KR Circle underpass, which flooded and claimed the life of a 22-year-old woman IT professional on 21 May, is just the tip of Bengaluru's unsafe traffic routes.
As many as 53 underpasses within Bruhat Bengaluru Mahanagara Palike (BBMP) limits are often flooded during mild to heavy rains in the city, causing trouble, and sometimes, a threat to commuters.
But what's worse is that the BBMP does not have a swift plan of action chalked out to prevent the flooding in underpasses, including the one at KR Circle.
Unending Underpass Trouble
BBMP junior grade engineers, who inspect underpasses ahead of each monsoon season, told The Quint that Bengaluru needs a thorough motion sensitive warning system – similar to the ones found ahead of toll gates – and regular repair and widening of existing drains to prevent underpasses from becoming deathtraps.
Bengaluru's underpasses are routinely inspected every year before rains, and status reports are submitted to the engineer-in-chief of the corporation. However, these reports, which have repeatedly pointed out water-logging trouble, have never provided lasting solutions for the problem.
For instance, after Infosys techie Bhanu Rekha's death, BBMP Engineer-in-Chief BS Prahlad made a three-page report which primarily recommends constructing boom barriers around the KR Circle underpass.
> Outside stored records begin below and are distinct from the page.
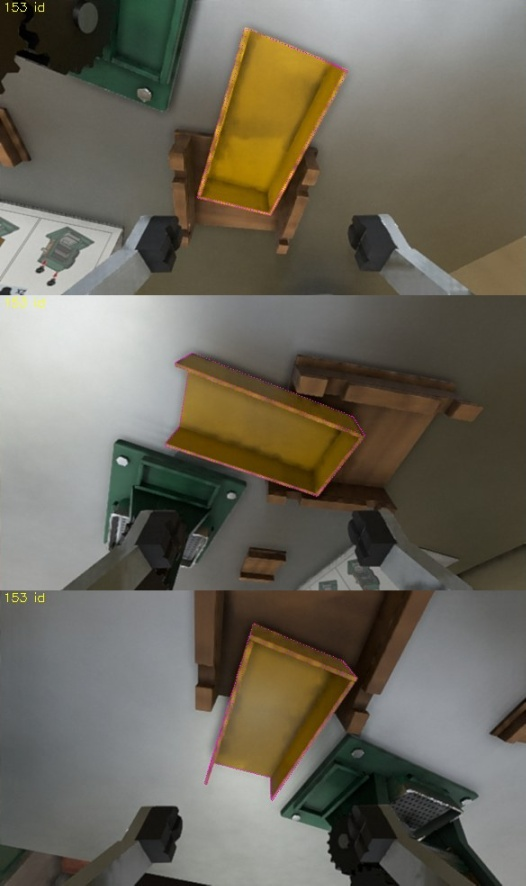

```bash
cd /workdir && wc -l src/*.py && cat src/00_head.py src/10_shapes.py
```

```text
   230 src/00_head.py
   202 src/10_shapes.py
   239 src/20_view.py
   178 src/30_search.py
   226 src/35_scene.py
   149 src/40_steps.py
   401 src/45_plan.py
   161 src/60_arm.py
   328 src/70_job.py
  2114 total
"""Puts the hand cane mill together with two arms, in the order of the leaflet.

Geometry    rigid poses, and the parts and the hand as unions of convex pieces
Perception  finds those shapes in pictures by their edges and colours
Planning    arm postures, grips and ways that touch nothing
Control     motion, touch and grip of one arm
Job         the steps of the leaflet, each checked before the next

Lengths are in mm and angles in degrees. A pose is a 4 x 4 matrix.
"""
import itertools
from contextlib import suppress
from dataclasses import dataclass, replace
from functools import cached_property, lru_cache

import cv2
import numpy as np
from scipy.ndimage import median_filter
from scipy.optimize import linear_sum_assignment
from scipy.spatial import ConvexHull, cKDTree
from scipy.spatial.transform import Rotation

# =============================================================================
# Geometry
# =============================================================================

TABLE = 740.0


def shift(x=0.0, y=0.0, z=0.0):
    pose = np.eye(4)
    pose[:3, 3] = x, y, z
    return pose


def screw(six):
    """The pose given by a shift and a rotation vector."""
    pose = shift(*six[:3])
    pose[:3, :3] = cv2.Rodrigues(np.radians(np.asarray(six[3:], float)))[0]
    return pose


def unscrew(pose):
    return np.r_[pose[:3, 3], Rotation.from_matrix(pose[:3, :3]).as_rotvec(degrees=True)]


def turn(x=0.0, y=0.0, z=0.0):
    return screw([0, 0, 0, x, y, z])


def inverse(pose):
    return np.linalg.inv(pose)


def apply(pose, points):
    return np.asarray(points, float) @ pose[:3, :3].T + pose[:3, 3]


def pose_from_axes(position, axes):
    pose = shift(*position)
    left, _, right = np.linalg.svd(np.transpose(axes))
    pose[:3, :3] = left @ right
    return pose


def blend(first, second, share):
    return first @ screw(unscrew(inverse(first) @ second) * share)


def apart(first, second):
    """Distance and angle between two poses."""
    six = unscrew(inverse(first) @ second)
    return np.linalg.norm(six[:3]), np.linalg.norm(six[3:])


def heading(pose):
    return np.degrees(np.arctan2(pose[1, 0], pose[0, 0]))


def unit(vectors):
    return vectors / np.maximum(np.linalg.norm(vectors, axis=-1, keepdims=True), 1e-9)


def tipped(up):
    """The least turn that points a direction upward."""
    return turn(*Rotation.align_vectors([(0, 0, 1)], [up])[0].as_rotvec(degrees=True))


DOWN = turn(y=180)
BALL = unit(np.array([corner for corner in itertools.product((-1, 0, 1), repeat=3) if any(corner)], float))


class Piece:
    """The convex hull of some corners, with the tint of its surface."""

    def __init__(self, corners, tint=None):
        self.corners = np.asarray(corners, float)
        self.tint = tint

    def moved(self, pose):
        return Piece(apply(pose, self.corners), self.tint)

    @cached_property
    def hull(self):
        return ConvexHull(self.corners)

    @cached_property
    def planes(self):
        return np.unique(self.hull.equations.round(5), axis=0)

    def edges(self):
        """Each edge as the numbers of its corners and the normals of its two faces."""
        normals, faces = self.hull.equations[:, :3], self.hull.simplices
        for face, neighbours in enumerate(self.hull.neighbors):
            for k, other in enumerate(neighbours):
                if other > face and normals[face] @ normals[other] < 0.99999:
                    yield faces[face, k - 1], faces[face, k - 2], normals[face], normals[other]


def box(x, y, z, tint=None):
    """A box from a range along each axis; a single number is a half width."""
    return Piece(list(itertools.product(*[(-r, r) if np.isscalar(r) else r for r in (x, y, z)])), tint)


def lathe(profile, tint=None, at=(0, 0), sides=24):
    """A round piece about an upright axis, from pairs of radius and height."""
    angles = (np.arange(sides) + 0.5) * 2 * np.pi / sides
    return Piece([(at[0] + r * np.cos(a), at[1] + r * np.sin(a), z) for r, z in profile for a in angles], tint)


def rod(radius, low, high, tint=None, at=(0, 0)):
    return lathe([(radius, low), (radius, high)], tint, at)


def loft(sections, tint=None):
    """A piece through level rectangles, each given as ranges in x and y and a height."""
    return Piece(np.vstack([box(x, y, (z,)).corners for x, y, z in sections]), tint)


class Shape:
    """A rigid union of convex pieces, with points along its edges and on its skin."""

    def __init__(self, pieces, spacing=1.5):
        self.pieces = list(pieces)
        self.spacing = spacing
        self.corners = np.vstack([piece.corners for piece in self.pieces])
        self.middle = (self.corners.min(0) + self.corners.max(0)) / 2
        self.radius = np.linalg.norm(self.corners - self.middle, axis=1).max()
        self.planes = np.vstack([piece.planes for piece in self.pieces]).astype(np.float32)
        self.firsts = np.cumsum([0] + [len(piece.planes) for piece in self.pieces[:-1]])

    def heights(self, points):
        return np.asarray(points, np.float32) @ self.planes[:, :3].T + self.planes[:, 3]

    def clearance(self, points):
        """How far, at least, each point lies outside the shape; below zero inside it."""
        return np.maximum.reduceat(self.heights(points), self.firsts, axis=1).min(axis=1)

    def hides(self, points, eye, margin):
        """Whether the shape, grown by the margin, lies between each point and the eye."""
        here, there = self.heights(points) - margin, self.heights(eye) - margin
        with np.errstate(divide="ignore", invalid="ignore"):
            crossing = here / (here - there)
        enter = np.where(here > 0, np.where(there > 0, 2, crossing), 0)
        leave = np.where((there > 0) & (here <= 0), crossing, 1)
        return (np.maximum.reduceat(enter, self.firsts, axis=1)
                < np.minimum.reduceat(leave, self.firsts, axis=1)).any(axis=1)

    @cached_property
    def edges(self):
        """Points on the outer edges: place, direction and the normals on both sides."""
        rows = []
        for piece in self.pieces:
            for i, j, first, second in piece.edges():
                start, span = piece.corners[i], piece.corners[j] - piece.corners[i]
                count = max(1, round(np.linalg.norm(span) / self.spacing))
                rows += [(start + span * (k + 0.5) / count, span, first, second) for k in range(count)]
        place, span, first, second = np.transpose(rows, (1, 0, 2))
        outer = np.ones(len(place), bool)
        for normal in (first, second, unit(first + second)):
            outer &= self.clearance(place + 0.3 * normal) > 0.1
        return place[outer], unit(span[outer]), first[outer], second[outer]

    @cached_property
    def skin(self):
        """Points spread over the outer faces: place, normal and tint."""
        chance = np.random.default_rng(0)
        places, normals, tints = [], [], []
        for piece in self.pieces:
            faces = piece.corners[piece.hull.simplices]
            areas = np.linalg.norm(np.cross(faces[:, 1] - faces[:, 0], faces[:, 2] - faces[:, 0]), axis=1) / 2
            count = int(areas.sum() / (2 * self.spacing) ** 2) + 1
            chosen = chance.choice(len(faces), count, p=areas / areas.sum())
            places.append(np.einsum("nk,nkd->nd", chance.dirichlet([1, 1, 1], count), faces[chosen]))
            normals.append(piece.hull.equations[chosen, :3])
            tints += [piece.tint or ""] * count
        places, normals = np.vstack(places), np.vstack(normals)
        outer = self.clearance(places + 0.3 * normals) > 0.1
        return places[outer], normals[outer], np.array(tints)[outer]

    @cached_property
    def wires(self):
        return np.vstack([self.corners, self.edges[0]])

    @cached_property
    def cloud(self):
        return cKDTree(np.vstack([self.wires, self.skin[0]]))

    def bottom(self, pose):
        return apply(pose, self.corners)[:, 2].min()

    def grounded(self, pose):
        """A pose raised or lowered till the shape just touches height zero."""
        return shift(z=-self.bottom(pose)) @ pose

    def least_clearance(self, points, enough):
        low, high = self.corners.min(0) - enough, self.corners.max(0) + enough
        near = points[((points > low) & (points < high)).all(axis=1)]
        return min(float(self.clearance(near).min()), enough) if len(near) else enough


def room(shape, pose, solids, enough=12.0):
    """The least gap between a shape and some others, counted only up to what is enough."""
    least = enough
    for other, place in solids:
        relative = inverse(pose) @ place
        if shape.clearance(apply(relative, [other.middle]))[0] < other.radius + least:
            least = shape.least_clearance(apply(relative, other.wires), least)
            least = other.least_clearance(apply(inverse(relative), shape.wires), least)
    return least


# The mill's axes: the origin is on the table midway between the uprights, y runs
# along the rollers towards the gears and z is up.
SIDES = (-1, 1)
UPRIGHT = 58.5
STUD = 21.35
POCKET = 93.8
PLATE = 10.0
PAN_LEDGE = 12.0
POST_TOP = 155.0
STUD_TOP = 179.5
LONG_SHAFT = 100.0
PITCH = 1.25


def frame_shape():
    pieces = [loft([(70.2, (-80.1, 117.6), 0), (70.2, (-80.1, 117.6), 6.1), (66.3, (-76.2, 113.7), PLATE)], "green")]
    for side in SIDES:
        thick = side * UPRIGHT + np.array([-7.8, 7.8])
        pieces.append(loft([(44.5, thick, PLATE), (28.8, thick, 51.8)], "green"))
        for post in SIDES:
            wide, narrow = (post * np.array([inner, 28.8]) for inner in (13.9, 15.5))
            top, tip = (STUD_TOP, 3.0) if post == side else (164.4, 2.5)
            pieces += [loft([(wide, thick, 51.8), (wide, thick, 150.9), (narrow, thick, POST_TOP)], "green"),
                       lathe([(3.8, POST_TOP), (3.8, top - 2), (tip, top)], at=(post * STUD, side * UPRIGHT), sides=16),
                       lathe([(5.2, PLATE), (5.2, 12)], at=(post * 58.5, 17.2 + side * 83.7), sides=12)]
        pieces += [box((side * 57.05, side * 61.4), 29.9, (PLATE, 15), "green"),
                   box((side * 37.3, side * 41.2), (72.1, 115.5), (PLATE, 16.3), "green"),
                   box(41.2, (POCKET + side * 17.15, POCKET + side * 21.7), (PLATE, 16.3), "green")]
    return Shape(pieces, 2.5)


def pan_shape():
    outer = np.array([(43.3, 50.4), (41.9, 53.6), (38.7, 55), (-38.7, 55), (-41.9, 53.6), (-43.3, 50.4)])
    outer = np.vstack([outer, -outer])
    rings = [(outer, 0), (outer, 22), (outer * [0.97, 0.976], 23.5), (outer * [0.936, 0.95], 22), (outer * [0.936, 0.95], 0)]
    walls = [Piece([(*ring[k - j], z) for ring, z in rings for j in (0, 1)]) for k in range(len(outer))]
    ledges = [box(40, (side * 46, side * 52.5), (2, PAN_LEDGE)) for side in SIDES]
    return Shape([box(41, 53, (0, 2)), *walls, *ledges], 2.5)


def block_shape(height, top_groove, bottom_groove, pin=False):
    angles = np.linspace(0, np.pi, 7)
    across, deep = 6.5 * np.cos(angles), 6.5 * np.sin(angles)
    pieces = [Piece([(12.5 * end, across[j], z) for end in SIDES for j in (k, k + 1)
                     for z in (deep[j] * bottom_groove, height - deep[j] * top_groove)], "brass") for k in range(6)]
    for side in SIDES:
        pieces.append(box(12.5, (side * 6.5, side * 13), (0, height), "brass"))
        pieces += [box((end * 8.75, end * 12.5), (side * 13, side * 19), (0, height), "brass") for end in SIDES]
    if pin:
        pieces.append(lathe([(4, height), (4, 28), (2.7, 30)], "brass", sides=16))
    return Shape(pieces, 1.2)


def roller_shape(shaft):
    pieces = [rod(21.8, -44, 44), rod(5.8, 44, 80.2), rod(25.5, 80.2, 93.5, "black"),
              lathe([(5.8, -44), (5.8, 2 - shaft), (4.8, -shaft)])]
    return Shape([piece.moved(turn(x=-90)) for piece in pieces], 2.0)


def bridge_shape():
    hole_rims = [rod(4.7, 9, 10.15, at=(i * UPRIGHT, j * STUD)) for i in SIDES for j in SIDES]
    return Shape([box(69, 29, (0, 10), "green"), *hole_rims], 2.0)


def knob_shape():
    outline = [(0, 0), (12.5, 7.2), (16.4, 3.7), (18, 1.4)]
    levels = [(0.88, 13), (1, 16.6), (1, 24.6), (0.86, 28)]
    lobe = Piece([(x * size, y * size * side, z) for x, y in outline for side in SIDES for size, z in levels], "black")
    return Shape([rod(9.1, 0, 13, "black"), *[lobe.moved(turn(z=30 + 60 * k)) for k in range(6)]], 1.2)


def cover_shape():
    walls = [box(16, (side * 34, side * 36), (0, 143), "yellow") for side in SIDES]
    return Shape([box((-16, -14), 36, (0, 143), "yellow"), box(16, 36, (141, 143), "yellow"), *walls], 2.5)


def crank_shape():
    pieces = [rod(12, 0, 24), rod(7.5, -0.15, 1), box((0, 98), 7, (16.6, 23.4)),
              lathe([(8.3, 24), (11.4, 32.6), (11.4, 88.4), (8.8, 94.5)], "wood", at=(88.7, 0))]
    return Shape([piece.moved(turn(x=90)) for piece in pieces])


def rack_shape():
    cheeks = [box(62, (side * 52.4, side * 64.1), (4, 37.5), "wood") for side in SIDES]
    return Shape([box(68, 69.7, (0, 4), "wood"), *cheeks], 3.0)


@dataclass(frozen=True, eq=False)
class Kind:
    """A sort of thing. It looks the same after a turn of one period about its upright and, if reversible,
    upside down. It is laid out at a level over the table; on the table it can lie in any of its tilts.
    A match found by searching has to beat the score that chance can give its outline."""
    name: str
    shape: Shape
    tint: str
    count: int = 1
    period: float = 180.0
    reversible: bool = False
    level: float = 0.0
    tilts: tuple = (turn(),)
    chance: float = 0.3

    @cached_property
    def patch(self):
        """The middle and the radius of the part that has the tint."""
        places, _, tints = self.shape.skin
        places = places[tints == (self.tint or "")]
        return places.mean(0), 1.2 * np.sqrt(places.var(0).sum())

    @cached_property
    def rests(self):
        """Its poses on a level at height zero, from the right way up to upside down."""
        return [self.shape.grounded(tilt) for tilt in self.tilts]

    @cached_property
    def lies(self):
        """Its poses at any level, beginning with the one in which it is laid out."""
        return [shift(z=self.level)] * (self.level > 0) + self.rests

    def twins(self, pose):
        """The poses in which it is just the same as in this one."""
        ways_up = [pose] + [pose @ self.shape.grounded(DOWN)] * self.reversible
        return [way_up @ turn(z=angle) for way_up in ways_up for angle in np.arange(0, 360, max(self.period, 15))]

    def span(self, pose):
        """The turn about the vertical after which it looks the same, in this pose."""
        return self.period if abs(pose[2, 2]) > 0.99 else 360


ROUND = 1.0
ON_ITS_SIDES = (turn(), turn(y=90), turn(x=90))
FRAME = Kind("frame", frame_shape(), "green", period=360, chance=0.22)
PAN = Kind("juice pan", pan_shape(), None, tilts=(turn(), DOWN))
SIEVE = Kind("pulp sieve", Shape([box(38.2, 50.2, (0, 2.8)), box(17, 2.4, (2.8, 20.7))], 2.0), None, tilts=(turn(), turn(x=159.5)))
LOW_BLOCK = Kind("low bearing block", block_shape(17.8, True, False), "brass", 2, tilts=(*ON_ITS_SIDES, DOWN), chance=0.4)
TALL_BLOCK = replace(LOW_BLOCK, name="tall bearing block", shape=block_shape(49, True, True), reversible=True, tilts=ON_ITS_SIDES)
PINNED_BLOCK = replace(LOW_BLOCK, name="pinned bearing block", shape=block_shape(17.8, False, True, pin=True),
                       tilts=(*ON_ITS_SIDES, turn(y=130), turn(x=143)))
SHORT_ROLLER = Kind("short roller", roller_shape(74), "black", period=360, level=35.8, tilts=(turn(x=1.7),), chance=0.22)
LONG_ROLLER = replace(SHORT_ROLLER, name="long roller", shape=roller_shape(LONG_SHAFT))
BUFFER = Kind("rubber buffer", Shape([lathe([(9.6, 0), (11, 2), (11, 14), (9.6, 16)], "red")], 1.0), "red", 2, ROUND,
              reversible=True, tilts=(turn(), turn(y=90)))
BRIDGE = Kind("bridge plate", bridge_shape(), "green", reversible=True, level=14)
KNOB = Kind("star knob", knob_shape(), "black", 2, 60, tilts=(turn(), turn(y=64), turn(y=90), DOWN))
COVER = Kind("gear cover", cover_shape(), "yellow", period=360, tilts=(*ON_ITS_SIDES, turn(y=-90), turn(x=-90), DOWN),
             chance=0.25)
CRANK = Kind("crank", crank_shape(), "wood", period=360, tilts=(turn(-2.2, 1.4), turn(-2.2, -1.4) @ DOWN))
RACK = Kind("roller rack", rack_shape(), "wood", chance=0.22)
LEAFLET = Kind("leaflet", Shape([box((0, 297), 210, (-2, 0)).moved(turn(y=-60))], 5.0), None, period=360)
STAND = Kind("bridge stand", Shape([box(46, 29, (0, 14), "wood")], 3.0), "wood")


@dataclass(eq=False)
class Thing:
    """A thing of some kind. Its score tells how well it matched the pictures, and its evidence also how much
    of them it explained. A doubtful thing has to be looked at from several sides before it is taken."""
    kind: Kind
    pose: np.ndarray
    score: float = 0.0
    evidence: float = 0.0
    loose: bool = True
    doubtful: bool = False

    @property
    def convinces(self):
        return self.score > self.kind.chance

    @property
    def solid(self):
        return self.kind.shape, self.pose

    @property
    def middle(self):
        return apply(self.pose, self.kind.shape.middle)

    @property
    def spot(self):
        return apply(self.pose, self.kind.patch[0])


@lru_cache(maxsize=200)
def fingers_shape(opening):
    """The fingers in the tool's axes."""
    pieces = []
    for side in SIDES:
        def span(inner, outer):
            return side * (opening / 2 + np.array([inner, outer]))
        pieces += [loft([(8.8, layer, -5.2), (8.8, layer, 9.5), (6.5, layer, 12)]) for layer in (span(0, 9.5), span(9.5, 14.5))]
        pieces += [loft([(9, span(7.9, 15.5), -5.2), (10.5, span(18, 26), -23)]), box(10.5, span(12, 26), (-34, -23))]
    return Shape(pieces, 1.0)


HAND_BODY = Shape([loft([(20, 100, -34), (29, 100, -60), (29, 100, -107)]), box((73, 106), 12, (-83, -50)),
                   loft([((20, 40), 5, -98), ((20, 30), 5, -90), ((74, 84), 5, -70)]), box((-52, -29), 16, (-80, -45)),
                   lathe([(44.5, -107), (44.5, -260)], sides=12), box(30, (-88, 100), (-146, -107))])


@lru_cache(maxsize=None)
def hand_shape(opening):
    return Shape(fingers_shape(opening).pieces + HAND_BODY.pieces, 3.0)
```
Boom barriers prevent vehicular traffic from venturing into the underpass in the event of flooding.
The barriers were suggested because temporary barriers at KR Circle underpass were removed to allow vehicles from passing even before Bhanu Rekha's car entered the watery trap.
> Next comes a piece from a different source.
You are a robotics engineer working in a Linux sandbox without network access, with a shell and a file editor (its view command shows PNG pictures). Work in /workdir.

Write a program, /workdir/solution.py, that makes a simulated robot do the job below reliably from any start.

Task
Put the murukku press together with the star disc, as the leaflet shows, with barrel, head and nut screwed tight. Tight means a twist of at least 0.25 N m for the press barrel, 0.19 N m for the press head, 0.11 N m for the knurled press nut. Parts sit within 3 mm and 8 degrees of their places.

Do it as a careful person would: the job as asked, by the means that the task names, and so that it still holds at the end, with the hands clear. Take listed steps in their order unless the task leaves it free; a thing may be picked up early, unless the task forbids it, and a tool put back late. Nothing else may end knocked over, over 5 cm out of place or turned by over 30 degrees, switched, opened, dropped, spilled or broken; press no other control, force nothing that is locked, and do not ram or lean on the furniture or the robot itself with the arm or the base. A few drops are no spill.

As per his statement to the media, the driver of the vehicle entered the KR Circle underpass as other vehicles were passing by at the time. However, as he drove the vehicle into the underpass, the car flooded "within two minutes."
To prevent flooding, as per the report, the BBMP has proposed to raise a hump to stop water from entering the KR Circle underpass. It has also recommended building a new drainage system around the underpass.
These solutions, however, are not suitable for all underpasses in Bengaluru which already have grilled drains that are meant to drain the water accumulating during rains. Many of the underpasses also have CCTVs.
Motion Sensitive Barriers and Drainage Maintenance
"The biggest problem that the BBMP roads and underpasses face during rains is the clogging of existing drains. Drain widening and maintenance alone can help solve this problem," a junior engineer at BBMP told The Quint.
According to the engineer, who had inspected at least six underpasses prior to the 2022 rains, drains at these heavy traffic points do not have grills to prevent plant debris and waste from blocking the waterflow.
"At KR Circle, the accident took place because the existing drain, which is 0.6 m drain, clogged. If the drain was maintained and desilted prior to the rains this was unlikely to happen," the engineer said.
The BBMP, meanwhile, has blamed the clogging on plant debris falling into the drains. "Drainage should have been there even before the entry point to the underpass to prevent load on the existing drain at the underpass," the engineer quoted above said.
At L-shaped underpasses in the city, drainage is dependent on the structural design, an engineer in the know said. "At the underpasses, the water is expected to drain through the slope on the one side to prevent flooding. But if the road ahead is elevated these underpasses too could be dangerous. Hence, providing drains at entry and exit points of all underpasses is important," the engineer said.
At U-shaped underpasses, like the one at KR Circle, multiple drains should drain water, engineers opined. Some underpasses in Bengaluru do not have wide drains too, the engineer said.
"The drain size should be proportional to the width of the underpass," he added, stating over half a dozen underpasses in Bengaluru do not have proportionally wide drains.
The BBMP has already started inspection of all underpasses, including railway underpasses, to prepare a detailed report to suggest improvement of these facilities. There are 18 railway underpasses in the city. According to Prahlad, some underpasses, which are potentially dangerous, will have to be closed.
Lasting Traffic Problem
Closing underpasses need not necessarily solve the problem because they essentially ease Bengaluru's traffic bottlenecks. At busy traffic signals, underpasses allow unhindered vehicular movement.
"If underpasses are closed, some junctions in the city will become overcrowded. Underpasses at Kodigehalli, Okalipuram, and Cauvery Junction all need maintenance, and not closure," an engineer said.
As Bengaluru has witnessed vehicles, and sometimes, people being swept away while stranded on waterlogged roads and open manholes, closing underpasses should be the last resort.
"Instead, each of the underpasses could have a motion sensitive warning system which opens and closes depending on the water level inside the underpass. Like the ones at toll gates, these warning systems and barricades should be impossible to ignore and cross," a junior engineer said.
The cost of maintaining such warning systems, however, could be a deterrent when it comes to their installation. Meanwhile, as the BBMP inspection of underpasses comes to an end on Wednesday, will the city get safer traffic routes?